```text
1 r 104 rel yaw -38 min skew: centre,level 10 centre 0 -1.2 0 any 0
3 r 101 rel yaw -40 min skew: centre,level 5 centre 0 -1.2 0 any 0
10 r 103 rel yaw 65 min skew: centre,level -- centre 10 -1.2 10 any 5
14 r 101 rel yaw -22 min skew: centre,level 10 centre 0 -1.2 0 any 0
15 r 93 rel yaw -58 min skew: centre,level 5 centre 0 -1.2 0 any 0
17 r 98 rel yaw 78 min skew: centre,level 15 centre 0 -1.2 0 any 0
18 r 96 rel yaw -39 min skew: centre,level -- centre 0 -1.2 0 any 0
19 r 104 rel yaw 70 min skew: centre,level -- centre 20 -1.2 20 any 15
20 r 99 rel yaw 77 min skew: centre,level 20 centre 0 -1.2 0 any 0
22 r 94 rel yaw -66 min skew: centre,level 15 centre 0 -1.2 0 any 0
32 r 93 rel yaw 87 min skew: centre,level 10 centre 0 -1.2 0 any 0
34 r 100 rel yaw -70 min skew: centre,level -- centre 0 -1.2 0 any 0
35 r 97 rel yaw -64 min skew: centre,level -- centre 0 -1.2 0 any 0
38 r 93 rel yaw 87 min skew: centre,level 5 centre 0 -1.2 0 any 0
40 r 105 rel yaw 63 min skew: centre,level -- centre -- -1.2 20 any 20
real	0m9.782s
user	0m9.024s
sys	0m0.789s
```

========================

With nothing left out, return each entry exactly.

```text
1 r 104 rel yaw -38 min skew: centre,level 10 centre 0 -1.2 0 any 0
3 r 101 rel yaw -40 min skew: centre,level 5 centre 0 -1.2 0 any 0
10 r 103 rel yaw 65 min skew: centre,level -- centre 10 -1.2 10 any 5
14 r 101 rel yaw -22 min skew: centre,level 10 centre 0 -1.2 0 any 0
15 r 93 rel yaw -58 min skew: centre,level 5 centre 0 -1.2 0 any 0
17 r 98 rel yaw 78 min skew: centre,level 15 centre 0 -1.2 0 any 0
18 r 96 rel yaw -39 min skew: centre,level -- centre 0 -1.2 0 any 0
19 r 104 rel yaw 70 min skew: centre,level -- centre 20 -1.2 20 any 15
20 r 99 rel yaw 77 min skew: centre,level 20 centre 0 -1.2 0 any 0
22 r 94 rel yaw -66 min skew: centre,level 15 centre 0 -1.2 0 any 0
32 r 93 rel yaw 87 min skew: centre,level 10 centre 0 -1.2 0 any 0
34 r 100 rel yaw -70 min skew: centre,level -- centre 0 -1.2 0 any 0
35 r 97 rel yaw -64 min skew: centre,level -- centre 0 -1.2 0 any 0
38 r 93 rel yaw 87 min skew: centre,level 5 centre 0 -1.2 0 any 0
40 r 105 rel yaw 63 min skew: centre,level -- centre -- -1.2 20 any 20
real	0m9.782s
user	0m9.024s
sys	0m0.789s
```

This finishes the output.